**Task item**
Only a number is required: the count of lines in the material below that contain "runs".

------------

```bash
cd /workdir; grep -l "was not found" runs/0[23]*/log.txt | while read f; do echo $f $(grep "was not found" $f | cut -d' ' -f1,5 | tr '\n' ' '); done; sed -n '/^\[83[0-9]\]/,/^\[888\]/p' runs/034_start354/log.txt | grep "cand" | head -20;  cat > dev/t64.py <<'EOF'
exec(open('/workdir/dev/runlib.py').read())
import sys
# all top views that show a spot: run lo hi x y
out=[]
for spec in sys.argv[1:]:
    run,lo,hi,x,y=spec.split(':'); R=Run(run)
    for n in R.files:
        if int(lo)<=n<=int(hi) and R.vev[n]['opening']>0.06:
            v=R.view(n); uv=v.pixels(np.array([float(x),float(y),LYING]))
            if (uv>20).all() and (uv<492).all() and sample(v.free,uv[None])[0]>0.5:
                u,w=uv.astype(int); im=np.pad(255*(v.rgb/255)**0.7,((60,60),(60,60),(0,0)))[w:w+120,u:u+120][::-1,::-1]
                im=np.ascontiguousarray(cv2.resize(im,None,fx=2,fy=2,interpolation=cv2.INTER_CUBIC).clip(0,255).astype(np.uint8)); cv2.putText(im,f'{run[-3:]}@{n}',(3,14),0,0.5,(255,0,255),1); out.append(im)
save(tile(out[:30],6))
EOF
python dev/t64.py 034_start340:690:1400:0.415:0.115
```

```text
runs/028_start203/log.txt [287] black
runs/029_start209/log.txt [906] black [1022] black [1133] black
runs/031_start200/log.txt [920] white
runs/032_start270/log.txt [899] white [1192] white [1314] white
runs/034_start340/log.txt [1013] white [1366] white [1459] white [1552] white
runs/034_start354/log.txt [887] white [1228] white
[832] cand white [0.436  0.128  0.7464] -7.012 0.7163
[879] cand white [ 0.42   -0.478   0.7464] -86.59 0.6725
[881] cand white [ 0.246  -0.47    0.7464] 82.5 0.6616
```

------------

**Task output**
7